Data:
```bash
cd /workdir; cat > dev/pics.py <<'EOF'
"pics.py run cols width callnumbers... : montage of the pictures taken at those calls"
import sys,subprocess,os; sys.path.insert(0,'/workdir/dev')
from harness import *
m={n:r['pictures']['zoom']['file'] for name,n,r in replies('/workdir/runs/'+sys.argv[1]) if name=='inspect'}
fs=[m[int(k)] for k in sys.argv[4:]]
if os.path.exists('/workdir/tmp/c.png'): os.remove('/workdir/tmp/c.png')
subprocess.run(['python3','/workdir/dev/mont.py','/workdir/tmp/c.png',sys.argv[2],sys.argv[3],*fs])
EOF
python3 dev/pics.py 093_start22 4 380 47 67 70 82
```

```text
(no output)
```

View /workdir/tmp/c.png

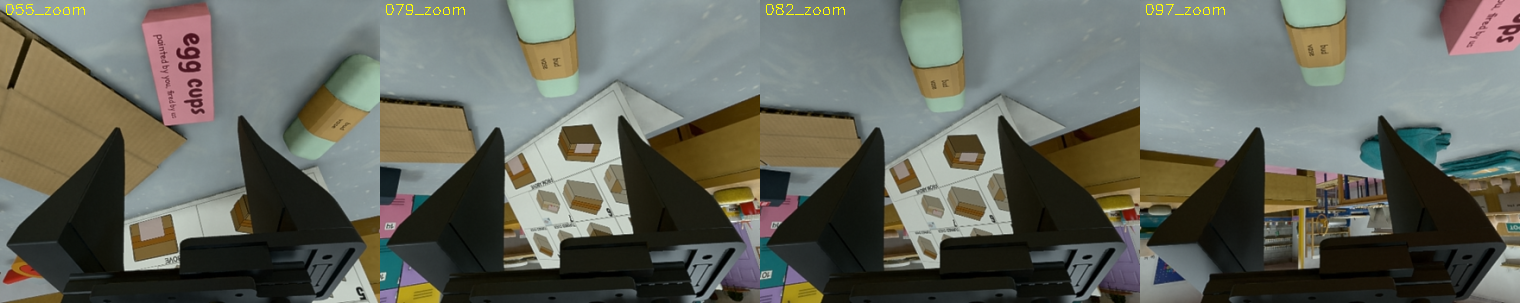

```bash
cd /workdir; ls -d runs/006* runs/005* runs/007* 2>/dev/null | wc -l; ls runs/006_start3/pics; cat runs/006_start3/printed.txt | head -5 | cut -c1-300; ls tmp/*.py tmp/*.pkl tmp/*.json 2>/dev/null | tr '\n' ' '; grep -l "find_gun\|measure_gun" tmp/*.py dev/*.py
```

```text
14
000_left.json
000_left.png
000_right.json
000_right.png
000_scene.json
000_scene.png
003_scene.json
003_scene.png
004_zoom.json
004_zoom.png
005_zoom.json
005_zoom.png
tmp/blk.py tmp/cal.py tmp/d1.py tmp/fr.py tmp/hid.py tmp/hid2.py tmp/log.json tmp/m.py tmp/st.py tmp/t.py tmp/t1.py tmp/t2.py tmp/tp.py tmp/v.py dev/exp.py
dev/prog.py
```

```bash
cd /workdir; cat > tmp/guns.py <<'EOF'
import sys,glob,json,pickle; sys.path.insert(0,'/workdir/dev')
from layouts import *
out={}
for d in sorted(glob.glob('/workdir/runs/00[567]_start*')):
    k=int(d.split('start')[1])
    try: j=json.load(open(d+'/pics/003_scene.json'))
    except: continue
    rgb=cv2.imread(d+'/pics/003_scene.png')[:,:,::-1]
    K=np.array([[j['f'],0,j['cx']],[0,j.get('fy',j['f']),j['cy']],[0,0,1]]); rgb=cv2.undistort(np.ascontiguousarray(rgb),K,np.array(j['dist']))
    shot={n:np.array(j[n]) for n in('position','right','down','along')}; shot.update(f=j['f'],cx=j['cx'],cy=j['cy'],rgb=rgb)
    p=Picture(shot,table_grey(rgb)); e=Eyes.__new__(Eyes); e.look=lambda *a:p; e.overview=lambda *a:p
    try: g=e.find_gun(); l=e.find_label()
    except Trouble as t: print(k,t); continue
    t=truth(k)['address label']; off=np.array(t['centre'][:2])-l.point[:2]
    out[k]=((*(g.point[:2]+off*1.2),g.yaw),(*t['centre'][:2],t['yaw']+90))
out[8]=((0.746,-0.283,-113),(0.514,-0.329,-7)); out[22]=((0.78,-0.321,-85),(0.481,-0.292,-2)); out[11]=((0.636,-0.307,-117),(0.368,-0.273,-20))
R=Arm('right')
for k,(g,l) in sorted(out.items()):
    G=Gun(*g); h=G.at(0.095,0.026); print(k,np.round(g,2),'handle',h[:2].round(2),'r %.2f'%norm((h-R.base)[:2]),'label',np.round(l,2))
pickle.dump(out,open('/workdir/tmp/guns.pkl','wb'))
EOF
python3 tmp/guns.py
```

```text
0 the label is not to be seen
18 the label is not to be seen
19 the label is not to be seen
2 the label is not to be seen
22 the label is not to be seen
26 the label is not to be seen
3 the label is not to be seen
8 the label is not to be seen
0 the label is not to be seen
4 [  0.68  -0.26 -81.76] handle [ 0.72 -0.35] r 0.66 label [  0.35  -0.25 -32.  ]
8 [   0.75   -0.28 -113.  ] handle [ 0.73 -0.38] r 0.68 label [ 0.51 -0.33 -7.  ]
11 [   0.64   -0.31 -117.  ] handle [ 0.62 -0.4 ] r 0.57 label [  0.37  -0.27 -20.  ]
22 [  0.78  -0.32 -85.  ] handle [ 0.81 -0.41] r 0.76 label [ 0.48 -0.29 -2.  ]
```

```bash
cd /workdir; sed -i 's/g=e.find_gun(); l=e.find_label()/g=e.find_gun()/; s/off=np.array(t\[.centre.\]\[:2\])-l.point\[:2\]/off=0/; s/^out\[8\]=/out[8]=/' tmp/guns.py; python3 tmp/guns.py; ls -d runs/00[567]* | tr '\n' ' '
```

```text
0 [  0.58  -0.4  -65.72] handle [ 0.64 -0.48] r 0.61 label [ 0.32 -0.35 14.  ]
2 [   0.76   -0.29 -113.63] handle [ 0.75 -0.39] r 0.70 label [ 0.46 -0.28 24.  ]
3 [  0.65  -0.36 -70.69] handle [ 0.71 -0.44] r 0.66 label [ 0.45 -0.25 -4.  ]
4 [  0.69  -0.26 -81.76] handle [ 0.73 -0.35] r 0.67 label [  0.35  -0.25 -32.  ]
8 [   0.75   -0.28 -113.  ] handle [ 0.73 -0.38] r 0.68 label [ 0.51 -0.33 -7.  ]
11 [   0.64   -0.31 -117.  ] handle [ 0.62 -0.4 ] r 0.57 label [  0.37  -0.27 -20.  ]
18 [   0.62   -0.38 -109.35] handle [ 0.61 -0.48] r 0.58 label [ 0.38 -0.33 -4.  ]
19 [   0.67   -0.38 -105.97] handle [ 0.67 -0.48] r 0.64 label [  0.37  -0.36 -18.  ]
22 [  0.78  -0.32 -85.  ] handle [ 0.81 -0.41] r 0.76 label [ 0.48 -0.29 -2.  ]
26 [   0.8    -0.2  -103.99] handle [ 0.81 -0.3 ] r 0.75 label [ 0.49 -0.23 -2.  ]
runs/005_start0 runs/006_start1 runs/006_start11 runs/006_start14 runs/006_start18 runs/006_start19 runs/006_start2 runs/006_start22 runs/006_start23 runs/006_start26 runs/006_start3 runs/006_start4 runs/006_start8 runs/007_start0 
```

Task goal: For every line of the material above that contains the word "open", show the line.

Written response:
    try: j=json.load(open(d+'/pics/003_scene.json'))
pickle.dump(out,open('/workdir/tmp/guns.pkl','wb'))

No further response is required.